HIMSS 2017: IT growth expected but vendors too quickly 'moving on' from EHRs
The 2017 HIMSS Leadership and Workforce Survey found a strong demand for health IT employees and continued growth in IT budgets for both vendors and providers. In some cases, however, providers and vendors aren’t sharing the same priorities.
Lorren Pettit, vice president, health information systems and research for HIMSS, said at the group's 2017 show in Orlando that health IT leaders are “pretty much in sync” on what providers and vendors consider to be top priorities, according to the survey. For example, providers named quality and patient safety outcomes as most important for their clinical IT efforts, while vendors and consultants ranked it as the No. 2 priority for those clients.
The disconnect was seen when it came to newer forces in the marketplace. Providers listed electronic health records (EHRs) as their second highest IT priority. Vendors and consultants, on the other hand, appeared to have “moved on” from EHRs, expecting it’s only the eighth-highest priority for clients.
“This is why I call it a healthy tension because there is this push and pull in the marketplace where the providers are, in essence, saying 'Hold on, we still need to get our heads and our arms around and master this thing called the EHR,'” Pettit said.
The same disconnect, only in the opposite direction, was reported for dealing with new payment models. Vendors and consultants guessed this would be more important to providers in 2017, listing it as the No. 4 priority. Providers said otherwise, placing it at No. 10.
When broken down by type of providers, vendors and consultants were more in tune with hospitals’ IT needs than with ambulatory centers or long-term post-acute care (LTPAC) facilities.

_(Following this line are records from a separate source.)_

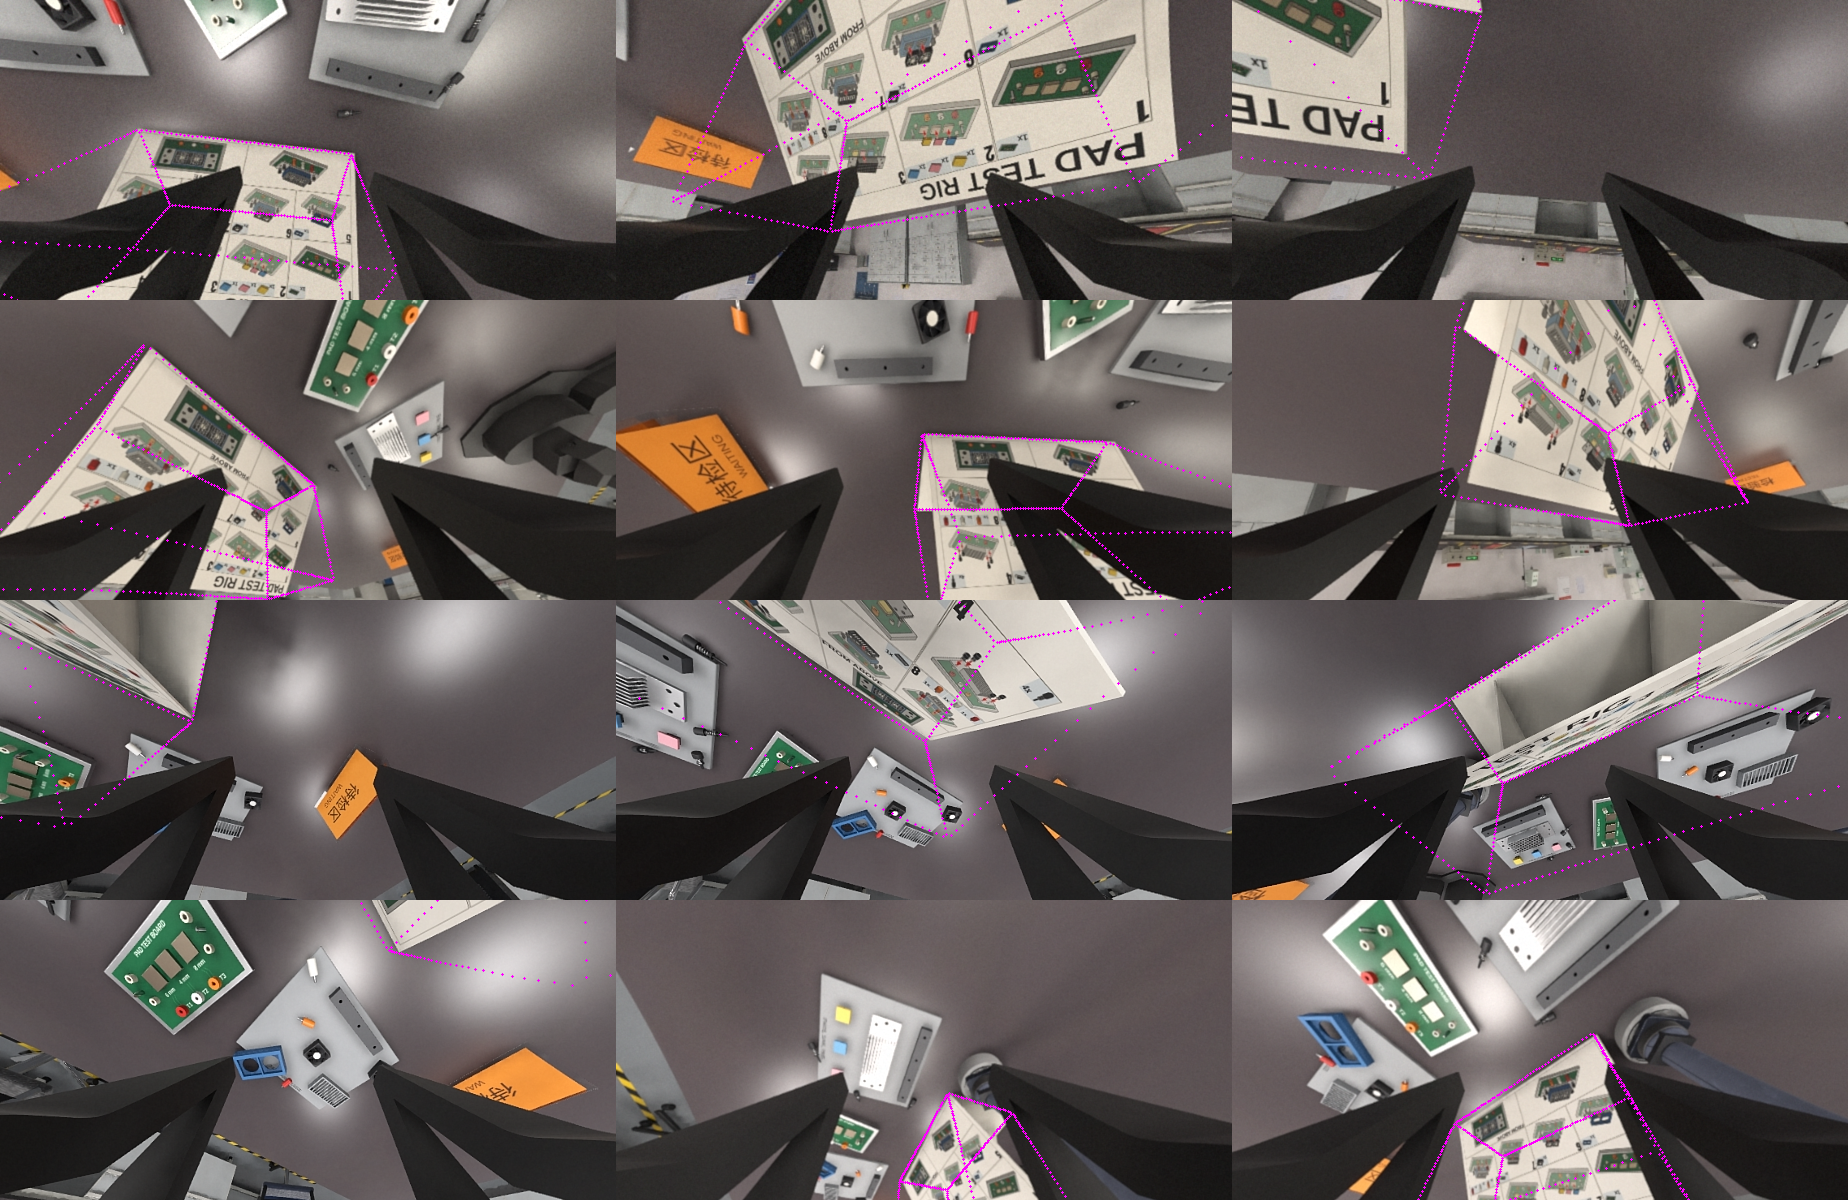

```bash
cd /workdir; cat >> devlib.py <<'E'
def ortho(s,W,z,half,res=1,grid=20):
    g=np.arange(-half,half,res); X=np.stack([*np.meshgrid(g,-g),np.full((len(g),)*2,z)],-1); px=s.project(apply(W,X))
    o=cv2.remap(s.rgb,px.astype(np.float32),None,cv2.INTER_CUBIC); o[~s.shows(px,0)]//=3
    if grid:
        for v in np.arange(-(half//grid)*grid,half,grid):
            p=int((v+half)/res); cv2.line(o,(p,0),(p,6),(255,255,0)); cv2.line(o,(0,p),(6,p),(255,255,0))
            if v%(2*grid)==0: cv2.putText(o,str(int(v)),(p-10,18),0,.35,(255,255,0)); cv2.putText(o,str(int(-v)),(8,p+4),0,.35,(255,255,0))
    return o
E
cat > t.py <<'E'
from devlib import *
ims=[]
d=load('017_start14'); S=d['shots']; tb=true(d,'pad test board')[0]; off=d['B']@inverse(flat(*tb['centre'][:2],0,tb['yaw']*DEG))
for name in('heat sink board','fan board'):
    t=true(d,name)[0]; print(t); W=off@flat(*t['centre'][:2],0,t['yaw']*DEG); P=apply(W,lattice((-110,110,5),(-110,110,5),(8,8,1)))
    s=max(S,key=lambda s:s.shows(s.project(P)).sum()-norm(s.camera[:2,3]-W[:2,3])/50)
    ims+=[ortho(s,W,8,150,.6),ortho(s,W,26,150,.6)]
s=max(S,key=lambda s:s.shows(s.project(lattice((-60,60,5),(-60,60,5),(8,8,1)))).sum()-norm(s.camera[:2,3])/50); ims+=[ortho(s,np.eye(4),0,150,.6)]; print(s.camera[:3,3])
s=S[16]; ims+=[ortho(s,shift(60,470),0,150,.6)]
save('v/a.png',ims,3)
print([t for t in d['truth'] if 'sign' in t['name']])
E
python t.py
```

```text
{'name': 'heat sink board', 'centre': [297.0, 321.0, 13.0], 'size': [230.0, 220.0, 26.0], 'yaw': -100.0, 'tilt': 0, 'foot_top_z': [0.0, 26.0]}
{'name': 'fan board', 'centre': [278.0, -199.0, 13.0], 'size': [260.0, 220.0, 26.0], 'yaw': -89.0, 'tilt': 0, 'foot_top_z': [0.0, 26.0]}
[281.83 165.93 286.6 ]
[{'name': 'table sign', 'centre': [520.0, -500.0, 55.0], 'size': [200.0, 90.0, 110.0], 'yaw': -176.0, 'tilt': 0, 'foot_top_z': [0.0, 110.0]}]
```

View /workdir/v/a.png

For example, vendors considered new population health and care coordination a much lower priority for LTPAC in 2017, when in reality it was one of their highest, according to those providers.
On the business side, the survey revealed strong economic indicators for health IT in 2017. 56 percent of providers and 87 percent of vendors and consultants plan to increase their IT budgets, while 61 percent of vendors and 42 percent of providers have filled new IT positions in the past years. For vendors and hospitals, there remains a great demand for talent, with 61 percent of respondents in both categories reporting having open positions to fill.
Vendors tended to “more bullish,” according to Pettit, with 66 percent expecting to increase the number of full-time IT positions this year, compared to 36 percent of hospitals, 26 percent of ambulatory organizations, and 22 LTPAC facilities expecting the same sort of expansion.
Those latter two categories may need more vendor attention, Pettit said. He pointed to “remarkable” survey results where nearly a third of ambulatory organizations and LTPAC facilities said they don’t have a dedicated IT executive, and some reported having no full-time IT employees.
“This to me is sort of a barometer of the challenge that we have going forward in terms of how can we best advance (health IT) in these other sectors, the non-hospital market, in the advance of a full-time or any IT leader,” Petit said.